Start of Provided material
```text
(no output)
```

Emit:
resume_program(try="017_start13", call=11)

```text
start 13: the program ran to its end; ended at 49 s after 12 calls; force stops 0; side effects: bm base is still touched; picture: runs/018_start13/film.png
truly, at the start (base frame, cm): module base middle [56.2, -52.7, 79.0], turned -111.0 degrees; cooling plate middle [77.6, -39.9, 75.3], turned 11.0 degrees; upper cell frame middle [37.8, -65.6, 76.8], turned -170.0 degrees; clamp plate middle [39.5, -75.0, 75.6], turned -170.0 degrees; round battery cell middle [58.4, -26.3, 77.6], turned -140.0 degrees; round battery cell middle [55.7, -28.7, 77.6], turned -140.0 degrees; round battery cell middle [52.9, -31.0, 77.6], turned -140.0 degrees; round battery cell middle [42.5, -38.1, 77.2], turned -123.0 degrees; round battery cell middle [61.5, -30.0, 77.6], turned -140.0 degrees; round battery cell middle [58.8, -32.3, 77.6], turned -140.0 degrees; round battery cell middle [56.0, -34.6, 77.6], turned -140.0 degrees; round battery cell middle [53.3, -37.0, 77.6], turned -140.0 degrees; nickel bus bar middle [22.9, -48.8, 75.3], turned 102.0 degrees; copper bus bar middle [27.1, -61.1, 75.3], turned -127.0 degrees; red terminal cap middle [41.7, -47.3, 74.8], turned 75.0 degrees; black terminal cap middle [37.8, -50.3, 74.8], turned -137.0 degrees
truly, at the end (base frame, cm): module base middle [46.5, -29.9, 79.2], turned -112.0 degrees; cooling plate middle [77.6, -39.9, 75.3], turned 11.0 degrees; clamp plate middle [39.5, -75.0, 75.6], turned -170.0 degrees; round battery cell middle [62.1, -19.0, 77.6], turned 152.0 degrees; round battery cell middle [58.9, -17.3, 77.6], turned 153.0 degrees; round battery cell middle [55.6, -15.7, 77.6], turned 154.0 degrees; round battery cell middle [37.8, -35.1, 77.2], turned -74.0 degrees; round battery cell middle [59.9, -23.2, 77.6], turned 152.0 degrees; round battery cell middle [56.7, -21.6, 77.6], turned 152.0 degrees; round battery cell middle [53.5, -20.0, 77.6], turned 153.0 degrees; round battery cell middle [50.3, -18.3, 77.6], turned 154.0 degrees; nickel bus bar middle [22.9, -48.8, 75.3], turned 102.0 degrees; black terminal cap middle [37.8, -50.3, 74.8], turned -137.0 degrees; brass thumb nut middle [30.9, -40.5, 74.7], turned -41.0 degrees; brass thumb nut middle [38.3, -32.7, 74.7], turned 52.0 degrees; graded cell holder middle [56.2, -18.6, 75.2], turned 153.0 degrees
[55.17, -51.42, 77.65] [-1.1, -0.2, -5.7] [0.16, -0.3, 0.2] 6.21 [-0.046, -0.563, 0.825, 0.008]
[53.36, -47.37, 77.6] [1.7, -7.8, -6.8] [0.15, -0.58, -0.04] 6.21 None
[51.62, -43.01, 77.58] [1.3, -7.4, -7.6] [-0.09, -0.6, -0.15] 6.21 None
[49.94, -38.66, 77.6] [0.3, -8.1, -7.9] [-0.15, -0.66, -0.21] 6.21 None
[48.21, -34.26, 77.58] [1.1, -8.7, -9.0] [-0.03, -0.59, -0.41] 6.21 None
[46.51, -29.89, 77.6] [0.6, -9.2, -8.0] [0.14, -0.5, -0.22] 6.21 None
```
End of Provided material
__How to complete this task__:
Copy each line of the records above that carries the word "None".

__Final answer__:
[53.36, -47.37, 77.6] [1.7, -7.8, -6.8] [0.15, -0.58, -0.04] 6.21 None
[51.62, -43.01, 77.58] [1.3, -7.4, -7.6] [-0.09, -0.6, -0.15] 6.21 None
[49.94, -38.66, 77.6] [0.3, -8.1, -7.9] [-0.15, -0.66, -0.21] 6.21 None
[48.21, -34.26, 77.58] [1.1, -8.7, -9.0] [-0.03, -0.59, -0.41] 6.21 None
[46.51, -29.89, 77.6] [0.6, -9.2, -8.0] [0.14, -0.5, -0.22] 6.21 None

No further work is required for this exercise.